"Qual é o valor da tua "farramenta"?
A discussão,
entre estes dois “homens do povo”,
inserida
no movimento de ocupação da Torre Bela em Manique do Intendente no “verão
quente” de 1975,
toca no ponto mais decisivo: a propriedade e
o trabalho. É disso que tratam as revoluções e por isso esta é a melhor
discussão de sempre!
Segundo
Locke, um dos teóricos mais influentes do liberalismo, quem teria razão nesta
discussão sobre a “enxada da comprativa”, junto ao palácio ocupado onde um dia se viveu
a utopia?
No seu “Ensaio sobre a verdadeira origem, extensão e
fim do governo civil”, John
Locke dedica o Capítulo V ao tema “Da propriedade”.
Diz
ele: “Aquele que se alimenta com as bolotas que apanhou debaixo de um carvalho,
ou com as maçãs que colheu das árvores nos bosques, sem dúvida se apropriou
delas: ninguém pode negar que este alimento é seu. Pergunto, quando começaram,
elas a ser suas? Quando ele as digeriu, ou quando as comeu, ou quando as cozeu,
ou quando as trouxe para casa, ou quando as colheu? E é evidente que se pela
acção de colher se não fizeram propriedade sua, muito menos se farão de outra
qualquer maneira; aquele trabalho pôs uma distinção entre elas e o comum,
ajuntou-lhes alguma coisa mais do que a natureza, a mais comum de todos, tinha
feito. E dirá alguém que ele não tinha direito algum àquelas bolotas ou maçãs,
que ele assim apropriou, por não ter o consentimento de todo o género humano
para as apropriar? Acaso foi um roubo ter-se assumido desta maneira aquilo que
pertencia a todos em comum? Se um tal consentimento tivesse sido necessário, o
homem teria perecido à fome, não obstante a abundância que Deus lhe tinha dado.”

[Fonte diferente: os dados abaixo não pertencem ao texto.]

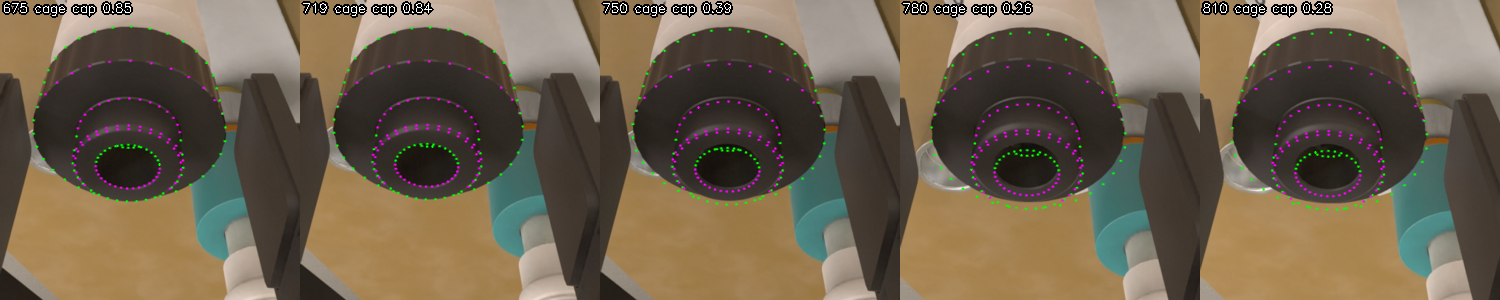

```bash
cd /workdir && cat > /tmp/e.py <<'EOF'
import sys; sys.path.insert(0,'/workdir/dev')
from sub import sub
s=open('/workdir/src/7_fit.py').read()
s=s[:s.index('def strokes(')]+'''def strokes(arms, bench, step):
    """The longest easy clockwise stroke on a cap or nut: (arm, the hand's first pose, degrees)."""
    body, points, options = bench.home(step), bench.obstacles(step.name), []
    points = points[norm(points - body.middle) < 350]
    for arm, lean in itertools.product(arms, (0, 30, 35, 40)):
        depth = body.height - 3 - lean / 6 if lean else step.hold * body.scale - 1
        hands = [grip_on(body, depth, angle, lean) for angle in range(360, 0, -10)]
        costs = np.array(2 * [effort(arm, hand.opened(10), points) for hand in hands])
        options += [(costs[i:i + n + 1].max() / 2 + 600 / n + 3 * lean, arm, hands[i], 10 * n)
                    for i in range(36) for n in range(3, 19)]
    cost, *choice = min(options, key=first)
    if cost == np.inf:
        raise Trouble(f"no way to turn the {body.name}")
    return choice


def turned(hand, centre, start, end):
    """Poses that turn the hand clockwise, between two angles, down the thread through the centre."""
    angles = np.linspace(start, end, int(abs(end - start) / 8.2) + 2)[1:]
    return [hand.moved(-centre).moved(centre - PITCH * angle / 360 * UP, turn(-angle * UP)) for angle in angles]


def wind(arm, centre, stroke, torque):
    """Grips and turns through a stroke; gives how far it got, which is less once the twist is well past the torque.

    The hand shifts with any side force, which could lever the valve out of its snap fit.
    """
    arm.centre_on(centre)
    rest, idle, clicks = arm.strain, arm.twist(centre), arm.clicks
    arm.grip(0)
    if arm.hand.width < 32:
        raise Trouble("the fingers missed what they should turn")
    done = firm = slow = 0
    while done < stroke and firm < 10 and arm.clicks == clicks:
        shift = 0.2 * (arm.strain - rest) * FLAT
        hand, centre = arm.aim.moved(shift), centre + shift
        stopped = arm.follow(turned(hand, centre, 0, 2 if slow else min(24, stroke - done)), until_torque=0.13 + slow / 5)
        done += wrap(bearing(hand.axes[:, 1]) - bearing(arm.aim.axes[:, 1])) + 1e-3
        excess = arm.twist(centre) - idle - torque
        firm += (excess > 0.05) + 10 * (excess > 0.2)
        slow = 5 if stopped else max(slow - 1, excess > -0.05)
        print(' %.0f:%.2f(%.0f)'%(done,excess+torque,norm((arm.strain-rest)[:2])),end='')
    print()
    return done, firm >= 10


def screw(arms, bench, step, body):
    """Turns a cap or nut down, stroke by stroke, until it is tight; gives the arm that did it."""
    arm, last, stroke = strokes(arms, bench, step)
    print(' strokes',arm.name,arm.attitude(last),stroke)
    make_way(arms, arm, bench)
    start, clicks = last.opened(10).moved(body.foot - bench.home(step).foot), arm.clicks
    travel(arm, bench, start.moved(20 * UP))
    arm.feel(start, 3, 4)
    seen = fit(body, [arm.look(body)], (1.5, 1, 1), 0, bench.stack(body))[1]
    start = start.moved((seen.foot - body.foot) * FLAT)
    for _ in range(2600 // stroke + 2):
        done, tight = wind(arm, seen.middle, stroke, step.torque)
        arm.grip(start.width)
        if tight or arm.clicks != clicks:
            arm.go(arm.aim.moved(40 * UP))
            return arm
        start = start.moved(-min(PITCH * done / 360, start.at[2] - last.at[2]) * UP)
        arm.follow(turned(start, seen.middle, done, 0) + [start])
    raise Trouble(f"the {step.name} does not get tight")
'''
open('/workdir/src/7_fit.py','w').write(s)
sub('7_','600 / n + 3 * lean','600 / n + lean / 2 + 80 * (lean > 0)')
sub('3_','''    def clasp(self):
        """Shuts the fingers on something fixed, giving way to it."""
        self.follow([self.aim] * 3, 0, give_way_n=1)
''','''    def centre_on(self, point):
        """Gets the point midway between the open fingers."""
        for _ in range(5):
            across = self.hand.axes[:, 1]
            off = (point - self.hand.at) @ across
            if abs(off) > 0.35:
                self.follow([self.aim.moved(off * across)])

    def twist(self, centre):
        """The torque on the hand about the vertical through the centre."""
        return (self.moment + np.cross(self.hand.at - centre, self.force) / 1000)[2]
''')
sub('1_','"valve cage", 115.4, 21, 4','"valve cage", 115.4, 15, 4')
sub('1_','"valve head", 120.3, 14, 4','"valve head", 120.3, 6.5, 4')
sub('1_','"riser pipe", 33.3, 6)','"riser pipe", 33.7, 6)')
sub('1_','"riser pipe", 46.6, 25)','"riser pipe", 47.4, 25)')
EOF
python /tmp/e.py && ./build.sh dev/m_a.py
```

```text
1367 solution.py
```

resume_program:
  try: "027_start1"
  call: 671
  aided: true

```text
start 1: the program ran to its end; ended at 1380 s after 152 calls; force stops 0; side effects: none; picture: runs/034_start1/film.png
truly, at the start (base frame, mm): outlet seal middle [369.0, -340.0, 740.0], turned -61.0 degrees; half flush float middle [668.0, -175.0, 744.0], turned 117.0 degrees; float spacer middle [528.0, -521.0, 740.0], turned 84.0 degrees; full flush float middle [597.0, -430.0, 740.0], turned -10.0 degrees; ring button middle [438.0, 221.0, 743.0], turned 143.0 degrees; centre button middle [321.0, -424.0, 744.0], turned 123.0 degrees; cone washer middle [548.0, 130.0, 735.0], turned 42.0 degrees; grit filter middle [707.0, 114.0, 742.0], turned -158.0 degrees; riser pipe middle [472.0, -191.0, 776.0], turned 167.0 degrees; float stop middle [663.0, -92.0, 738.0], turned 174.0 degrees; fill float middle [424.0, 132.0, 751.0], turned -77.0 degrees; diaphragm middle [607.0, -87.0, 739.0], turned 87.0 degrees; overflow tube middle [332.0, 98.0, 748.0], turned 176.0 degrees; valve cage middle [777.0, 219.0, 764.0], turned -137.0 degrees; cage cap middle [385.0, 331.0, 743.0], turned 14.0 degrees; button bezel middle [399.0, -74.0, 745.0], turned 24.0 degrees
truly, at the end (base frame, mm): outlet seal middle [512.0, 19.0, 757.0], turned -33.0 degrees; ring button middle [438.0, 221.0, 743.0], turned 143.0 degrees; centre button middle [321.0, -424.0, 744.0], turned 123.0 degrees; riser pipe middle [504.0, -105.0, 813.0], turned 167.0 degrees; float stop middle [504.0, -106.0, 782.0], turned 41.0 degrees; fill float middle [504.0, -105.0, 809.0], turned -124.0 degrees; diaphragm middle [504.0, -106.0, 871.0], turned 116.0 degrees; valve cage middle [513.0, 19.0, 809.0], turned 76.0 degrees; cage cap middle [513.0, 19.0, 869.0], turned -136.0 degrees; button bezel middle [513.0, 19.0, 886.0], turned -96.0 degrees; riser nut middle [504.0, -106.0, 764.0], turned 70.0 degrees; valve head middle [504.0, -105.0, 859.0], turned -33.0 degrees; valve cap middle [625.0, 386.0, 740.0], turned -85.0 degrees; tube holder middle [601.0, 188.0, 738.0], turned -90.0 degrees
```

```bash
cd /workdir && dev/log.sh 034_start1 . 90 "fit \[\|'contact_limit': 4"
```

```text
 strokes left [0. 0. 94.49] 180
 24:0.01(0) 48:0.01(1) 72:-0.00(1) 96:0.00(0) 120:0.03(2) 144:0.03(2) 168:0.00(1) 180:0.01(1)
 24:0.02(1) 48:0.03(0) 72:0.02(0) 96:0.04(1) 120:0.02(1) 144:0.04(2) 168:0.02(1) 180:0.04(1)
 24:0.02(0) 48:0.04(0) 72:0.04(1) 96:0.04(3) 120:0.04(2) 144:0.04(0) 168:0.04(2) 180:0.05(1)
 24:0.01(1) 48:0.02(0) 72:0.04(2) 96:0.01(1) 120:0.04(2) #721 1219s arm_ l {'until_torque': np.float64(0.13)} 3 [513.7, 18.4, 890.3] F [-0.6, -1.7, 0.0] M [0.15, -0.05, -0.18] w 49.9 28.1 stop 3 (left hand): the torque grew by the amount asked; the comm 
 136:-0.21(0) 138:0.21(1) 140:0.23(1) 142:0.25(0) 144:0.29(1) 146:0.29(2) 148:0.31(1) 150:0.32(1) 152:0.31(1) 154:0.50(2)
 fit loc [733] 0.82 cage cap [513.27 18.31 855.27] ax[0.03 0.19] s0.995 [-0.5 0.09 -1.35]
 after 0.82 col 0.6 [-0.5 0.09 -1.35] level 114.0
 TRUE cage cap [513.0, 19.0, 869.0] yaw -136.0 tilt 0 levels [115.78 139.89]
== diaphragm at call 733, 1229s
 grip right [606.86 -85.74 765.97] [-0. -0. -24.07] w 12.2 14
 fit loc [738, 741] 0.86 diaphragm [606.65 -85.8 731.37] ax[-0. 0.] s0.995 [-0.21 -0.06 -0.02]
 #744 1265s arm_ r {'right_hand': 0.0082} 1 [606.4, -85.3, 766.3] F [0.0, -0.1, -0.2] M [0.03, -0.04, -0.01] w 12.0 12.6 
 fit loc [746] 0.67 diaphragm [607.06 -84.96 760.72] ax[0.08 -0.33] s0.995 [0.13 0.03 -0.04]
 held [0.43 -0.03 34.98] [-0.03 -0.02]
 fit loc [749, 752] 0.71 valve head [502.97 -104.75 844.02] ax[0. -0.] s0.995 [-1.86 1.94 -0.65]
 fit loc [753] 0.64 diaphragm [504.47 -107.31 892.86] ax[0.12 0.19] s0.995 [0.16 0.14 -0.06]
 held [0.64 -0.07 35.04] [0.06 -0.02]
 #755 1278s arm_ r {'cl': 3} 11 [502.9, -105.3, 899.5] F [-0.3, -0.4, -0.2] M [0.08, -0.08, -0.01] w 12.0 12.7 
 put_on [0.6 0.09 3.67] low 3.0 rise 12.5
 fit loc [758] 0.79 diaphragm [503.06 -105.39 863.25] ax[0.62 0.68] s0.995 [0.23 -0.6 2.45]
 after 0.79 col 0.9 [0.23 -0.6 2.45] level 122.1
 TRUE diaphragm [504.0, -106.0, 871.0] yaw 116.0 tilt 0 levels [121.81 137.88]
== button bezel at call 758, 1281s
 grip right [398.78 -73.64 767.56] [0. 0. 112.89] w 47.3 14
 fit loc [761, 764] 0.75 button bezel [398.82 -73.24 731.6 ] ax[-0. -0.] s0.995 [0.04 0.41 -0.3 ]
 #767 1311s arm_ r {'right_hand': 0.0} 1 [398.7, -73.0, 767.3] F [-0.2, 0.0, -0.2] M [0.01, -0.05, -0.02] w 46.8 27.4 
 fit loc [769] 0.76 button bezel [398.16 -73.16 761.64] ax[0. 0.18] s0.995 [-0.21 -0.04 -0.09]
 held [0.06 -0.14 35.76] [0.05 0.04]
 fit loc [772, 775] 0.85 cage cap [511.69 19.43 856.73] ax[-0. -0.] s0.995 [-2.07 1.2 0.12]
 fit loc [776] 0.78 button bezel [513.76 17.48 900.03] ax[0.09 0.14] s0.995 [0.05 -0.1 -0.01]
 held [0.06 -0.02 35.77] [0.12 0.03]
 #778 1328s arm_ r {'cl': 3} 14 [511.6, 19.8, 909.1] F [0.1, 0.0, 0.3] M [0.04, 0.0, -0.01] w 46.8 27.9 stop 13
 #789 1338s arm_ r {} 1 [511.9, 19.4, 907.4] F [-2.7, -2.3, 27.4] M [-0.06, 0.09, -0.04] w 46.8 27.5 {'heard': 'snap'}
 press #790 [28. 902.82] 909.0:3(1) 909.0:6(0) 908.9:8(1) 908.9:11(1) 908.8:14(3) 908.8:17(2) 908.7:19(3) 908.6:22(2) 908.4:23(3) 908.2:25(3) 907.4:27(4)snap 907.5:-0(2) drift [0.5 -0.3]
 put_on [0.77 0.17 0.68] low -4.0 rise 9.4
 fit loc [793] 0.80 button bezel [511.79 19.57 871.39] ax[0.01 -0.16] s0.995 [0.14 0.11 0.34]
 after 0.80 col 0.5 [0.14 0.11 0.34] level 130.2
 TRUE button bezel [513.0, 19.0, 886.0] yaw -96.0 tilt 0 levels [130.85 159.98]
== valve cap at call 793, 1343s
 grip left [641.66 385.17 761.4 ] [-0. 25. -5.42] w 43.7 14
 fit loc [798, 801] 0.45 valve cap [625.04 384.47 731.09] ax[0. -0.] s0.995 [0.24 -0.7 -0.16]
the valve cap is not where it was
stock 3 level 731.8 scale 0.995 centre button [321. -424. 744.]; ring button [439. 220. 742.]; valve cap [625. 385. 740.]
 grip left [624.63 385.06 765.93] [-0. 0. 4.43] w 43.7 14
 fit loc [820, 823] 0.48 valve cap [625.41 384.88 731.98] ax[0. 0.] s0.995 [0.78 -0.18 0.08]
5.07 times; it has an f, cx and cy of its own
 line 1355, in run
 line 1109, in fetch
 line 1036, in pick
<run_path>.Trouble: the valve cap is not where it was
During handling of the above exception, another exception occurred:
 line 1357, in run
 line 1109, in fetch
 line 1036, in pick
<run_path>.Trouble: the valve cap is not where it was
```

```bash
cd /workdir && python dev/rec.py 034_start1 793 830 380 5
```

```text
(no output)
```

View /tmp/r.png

Para Locke o trabalho é a origem e a justificação da
propriedade. O direito
de propriedade a partir do trabalho é algo novo na história da teoria política,
superando-se a conceção bíblica de que a terra é uma herança intocável e
sagrada.
Por
meio do trabalho o homem retira da natureza o necessário para a sua conservação
e, ao fazê-lo, os recursos que a natureza lhe disponibiliza deixam de ser
comuns e passam a propriedade de alguém. Como o homem necessita de trabalhar
para garantir a sua subsistência, é a própria condição humana o fundamento
primeiro do direito de propriedade. Daí a propriedade ser um dos três direitos
naturais, segundo Locke.
O limite da propriedade era, portanto,
fixado pela capacidade de trabalho do ser humano. Posteriormente, o
aparecimento do dinheiro, que possibilitava a troca de coisas úteis, mas
perecíveis, por algo duradouro (ouro e prata), alterou essa situação. Surgiu o
comércio e também uma nova forma de aquisição da propriedade, que, além do
trabalho, poderia ser adquirida pela compra. O uso da moeda levou, finalmente,
à concentração da riqueza e à distribuição desigual dos bens entre os homens.
O direito de propriedade segundo Locke é a extensão de terra que cabe a cada homem, é o que ele tem capacidade de lavrar, semear e cultivar. Locke não fala em acumulação da propriedade para fins especulativos.
Então,
segundo
Locke, quem tem razão nesta discussão sobre a “enxada da comprativa"?